Well aside for being more corrosive than LOX, deadly toxic, producing launch pad damaging hot HF gas and corrosive HF pollution, I think the biggest problem was price. 

Liquid fluorine is $6 per kg, compared with Liquid oxygen which is $0.04 per kg, Rocket grade Kerosene is $0.05 per kg and Liquid Hydrogen is $2.6 per kg. Using those numbers for LOX/Kerosene I get $0.043 per kg of propellant, but for FLOX(69%)/Kerosene I get $3.27 per kg! That is a 76 fold more money! Using those numbers it would cost $21,419 to fuel up a 500 ton rocket with LOX/Kerosene, but $1,636,970 for FLOX(69%)/Kerosene. And those are idealized prices (1950's dollars?), we know that Elon Musk claimed it costs roughly $200,000 to fuel up a Falcon 9 with roughly 500,000 kg of propellant, that means the price of LOX/Kerosene is $0.4, or ~10 fold the ideal numbers I linked. A  FLOX(69%)/Kerosene version of the Falcon 9 would end up costing at least 16 million dollars to fuel!  So then the propellant goes from costing 0.3% the launch cost to 26% the launch cost. 

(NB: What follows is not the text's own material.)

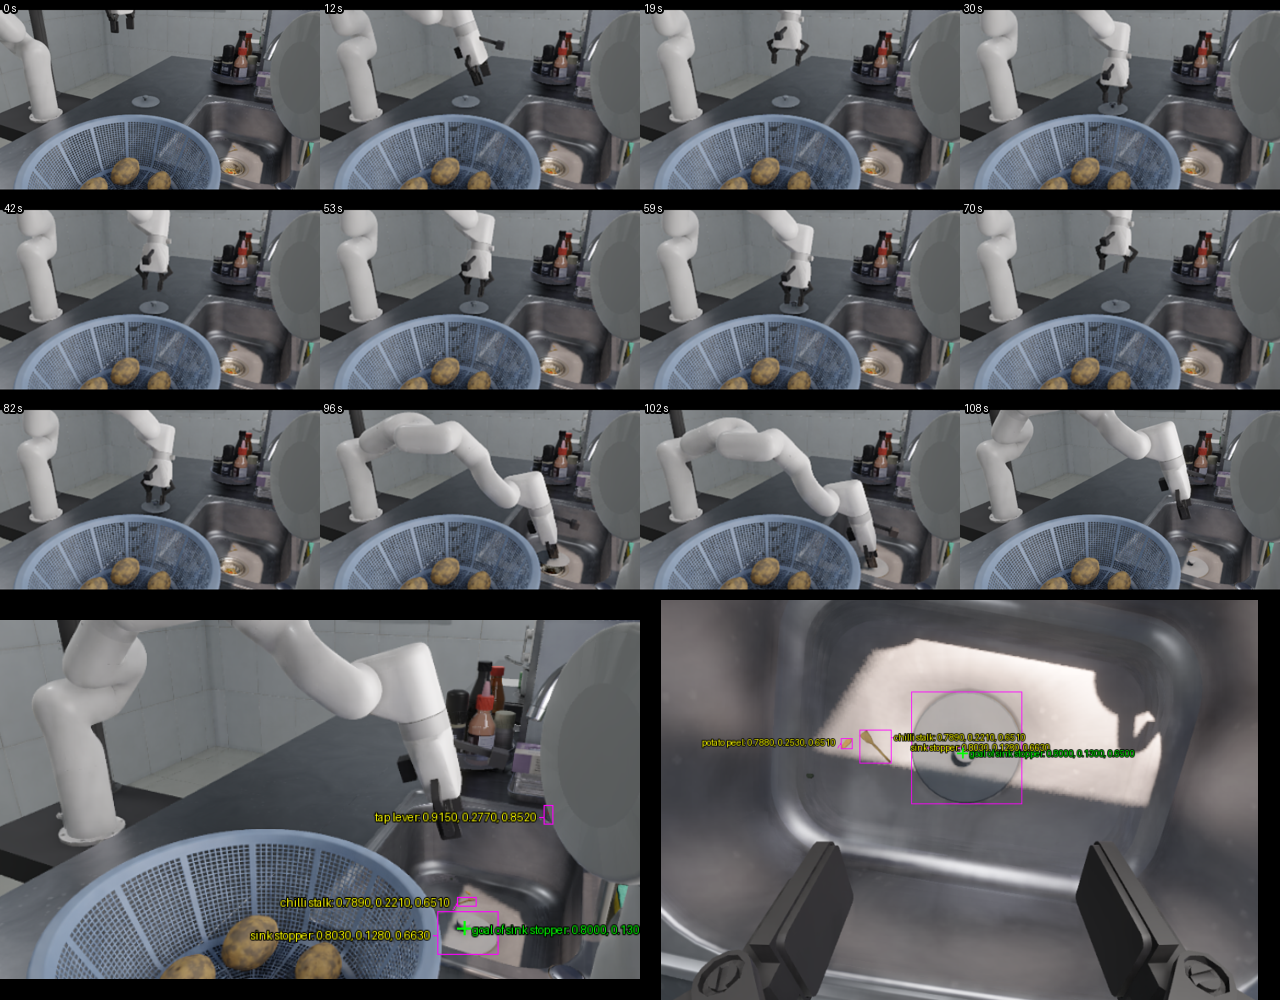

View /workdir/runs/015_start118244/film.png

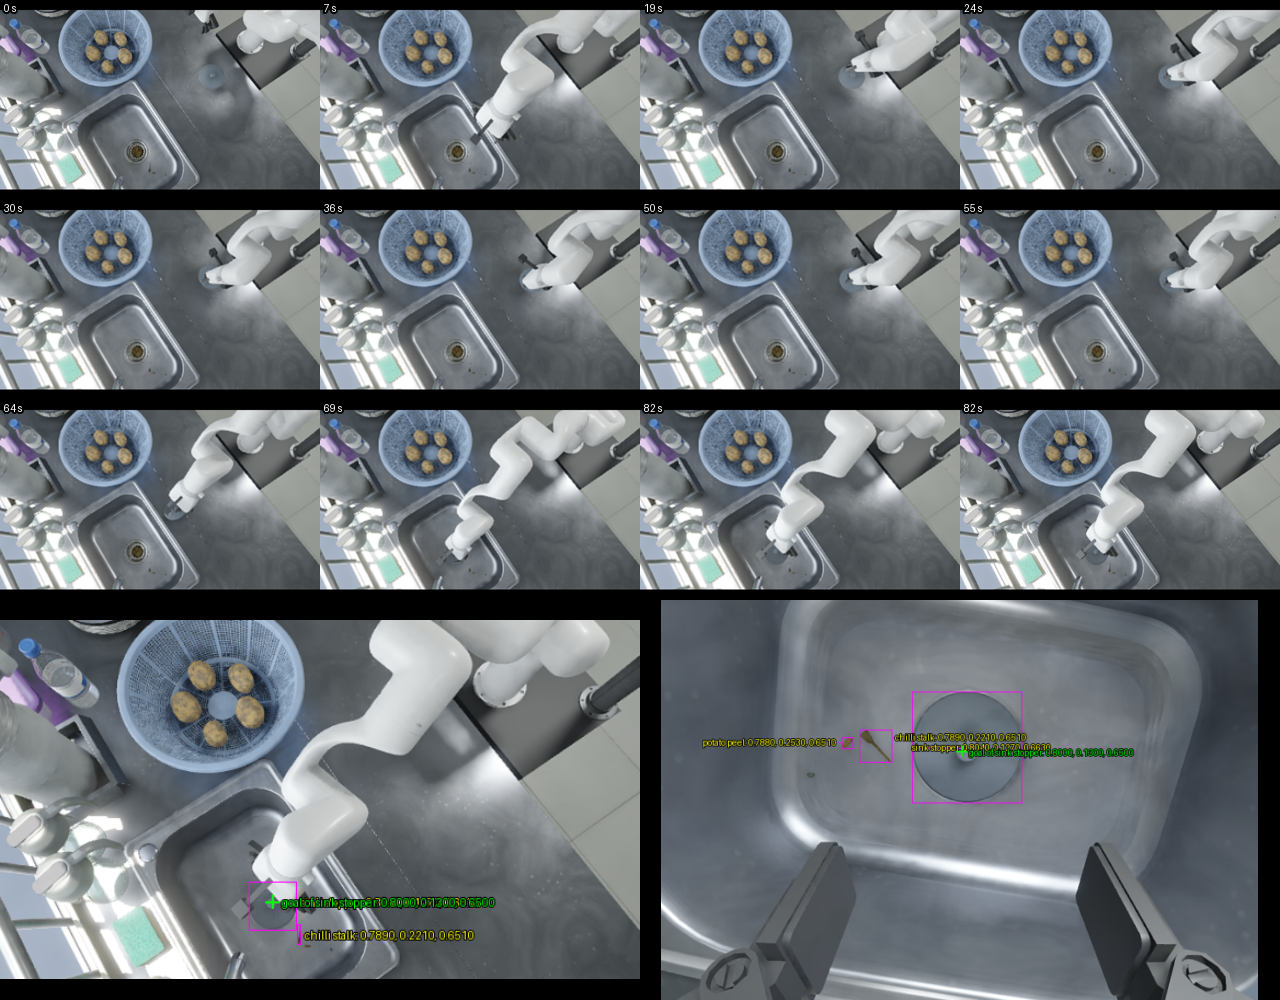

LF/LH2 is not much better, costing 12 fold the cost of LOX/LH2 (0.46 $/kg vs 5.5 $/kg), all for a 5% improvement in ISP and 22% improvement in density and 25% improvement in ISP/density. 

The reason for this is it is very easy to make liquid oxygen, just cryopurify it from air, no need to ship it, just make it on site. Kerosene is refined from oil, Natural gas is cheap, hydrogen is reformed from either then liquified. Fluorine on the other hand has to be manufacture from electrolysis of potassium fluoride, and liquid fluorine is scary to transport. Even N2O4/UDMH is cheap in comparision at 0.42 $/kg, in fact I think there was no oribital rocket that used a propellant that cost more than 1 $/kg in those ideal prices (or 10 $/kg in realistic/today prices). 

So when considering rocket fuels ISP and density it not everything, clearly price is a big factor.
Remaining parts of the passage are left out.